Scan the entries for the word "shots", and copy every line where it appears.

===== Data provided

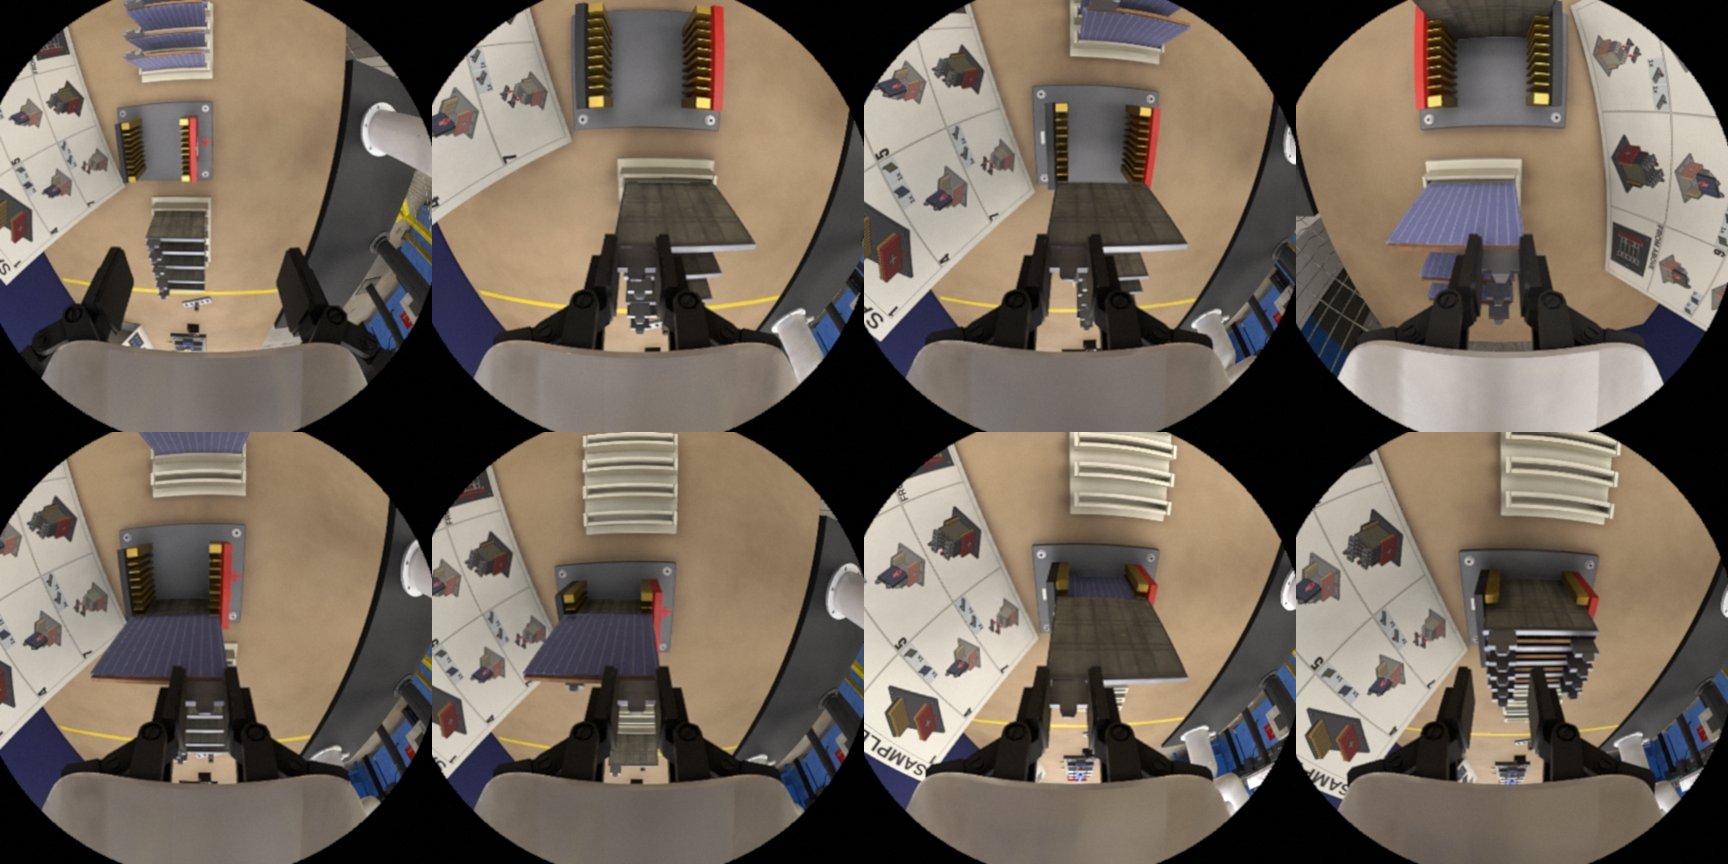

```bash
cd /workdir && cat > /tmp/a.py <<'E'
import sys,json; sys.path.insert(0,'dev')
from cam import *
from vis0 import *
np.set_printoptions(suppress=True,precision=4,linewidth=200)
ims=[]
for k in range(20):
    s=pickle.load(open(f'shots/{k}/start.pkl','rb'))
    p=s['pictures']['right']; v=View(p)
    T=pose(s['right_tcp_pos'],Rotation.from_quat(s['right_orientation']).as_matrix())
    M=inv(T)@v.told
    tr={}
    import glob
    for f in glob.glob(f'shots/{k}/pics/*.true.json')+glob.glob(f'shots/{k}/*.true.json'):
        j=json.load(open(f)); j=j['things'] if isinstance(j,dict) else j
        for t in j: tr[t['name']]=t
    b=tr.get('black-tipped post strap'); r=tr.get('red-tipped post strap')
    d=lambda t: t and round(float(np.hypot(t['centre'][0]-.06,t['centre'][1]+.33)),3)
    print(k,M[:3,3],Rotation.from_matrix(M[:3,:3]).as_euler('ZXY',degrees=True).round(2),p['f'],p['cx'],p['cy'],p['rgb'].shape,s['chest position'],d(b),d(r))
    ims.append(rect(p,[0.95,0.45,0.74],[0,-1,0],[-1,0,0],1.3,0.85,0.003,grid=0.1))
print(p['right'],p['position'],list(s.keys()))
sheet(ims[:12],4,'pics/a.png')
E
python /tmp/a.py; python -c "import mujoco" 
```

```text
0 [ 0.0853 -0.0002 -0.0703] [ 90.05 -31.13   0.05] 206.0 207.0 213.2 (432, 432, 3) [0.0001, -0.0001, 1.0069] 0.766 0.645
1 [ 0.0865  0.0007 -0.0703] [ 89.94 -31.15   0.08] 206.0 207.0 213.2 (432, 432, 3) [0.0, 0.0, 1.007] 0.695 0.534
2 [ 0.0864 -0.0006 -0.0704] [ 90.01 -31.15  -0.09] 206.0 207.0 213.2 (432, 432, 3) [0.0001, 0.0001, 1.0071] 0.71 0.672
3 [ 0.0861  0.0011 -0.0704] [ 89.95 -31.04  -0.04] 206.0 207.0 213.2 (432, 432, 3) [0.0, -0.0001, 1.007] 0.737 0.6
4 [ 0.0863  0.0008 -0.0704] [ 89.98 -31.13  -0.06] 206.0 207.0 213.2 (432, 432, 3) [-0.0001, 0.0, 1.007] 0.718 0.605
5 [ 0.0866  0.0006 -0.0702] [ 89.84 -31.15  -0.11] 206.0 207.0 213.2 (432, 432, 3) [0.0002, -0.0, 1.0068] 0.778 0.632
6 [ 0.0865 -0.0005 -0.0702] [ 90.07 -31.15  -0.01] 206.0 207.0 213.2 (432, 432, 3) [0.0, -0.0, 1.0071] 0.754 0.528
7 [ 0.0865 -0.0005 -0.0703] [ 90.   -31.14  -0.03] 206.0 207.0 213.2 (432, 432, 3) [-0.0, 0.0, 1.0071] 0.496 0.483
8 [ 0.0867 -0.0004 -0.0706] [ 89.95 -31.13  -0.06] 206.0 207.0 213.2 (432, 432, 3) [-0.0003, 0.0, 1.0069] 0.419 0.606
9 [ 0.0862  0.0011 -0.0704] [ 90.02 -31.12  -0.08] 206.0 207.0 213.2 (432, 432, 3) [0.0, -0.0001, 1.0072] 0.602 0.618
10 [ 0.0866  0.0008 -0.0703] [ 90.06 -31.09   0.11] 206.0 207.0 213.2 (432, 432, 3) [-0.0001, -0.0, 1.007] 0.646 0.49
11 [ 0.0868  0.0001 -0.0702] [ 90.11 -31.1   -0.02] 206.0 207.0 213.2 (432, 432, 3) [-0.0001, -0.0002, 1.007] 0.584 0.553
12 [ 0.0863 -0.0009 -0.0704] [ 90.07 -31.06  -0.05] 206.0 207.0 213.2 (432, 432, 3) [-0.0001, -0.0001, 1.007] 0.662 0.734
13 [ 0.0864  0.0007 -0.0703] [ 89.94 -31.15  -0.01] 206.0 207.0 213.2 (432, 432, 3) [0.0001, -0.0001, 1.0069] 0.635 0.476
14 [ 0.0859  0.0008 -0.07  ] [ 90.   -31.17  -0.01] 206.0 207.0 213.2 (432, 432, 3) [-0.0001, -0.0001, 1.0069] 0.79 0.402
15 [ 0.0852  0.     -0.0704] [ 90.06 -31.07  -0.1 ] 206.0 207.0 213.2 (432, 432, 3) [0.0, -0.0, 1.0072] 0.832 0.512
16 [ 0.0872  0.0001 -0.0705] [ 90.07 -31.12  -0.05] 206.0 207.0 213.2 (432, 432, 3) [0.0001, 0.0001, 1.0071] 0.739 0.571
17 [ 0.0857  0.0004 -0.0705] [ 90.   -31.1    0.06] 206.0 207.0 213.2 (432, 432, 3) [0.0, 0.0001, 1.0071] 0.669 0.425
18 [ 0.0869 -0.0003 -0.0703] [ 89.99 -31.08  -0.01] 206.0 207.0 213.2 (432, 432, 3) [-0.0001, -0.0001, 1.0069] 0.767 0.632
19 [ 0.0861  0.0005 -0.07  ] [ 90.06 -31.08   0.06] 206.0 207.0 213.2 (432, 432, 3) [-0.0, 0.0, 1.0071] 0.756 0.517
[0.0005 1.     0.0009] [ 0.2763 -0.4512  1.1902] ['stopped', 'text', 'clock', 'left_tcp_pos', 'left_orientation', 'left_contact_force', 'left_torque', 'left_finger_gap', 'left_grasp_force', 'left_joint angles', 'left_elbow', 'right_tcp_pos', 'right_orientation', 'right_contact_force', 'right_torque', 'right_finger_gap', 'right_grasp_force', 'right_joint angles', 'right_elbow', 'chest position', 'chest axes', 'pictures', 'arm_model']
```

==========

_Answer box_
    s=pickle.load(open(f'shots/{k}/start.pkl','rb'))
    for f in glob.glob(f'shots/{k}/pics/*.true.json')+glob.glob(f'shots/{k}/*.true.json'):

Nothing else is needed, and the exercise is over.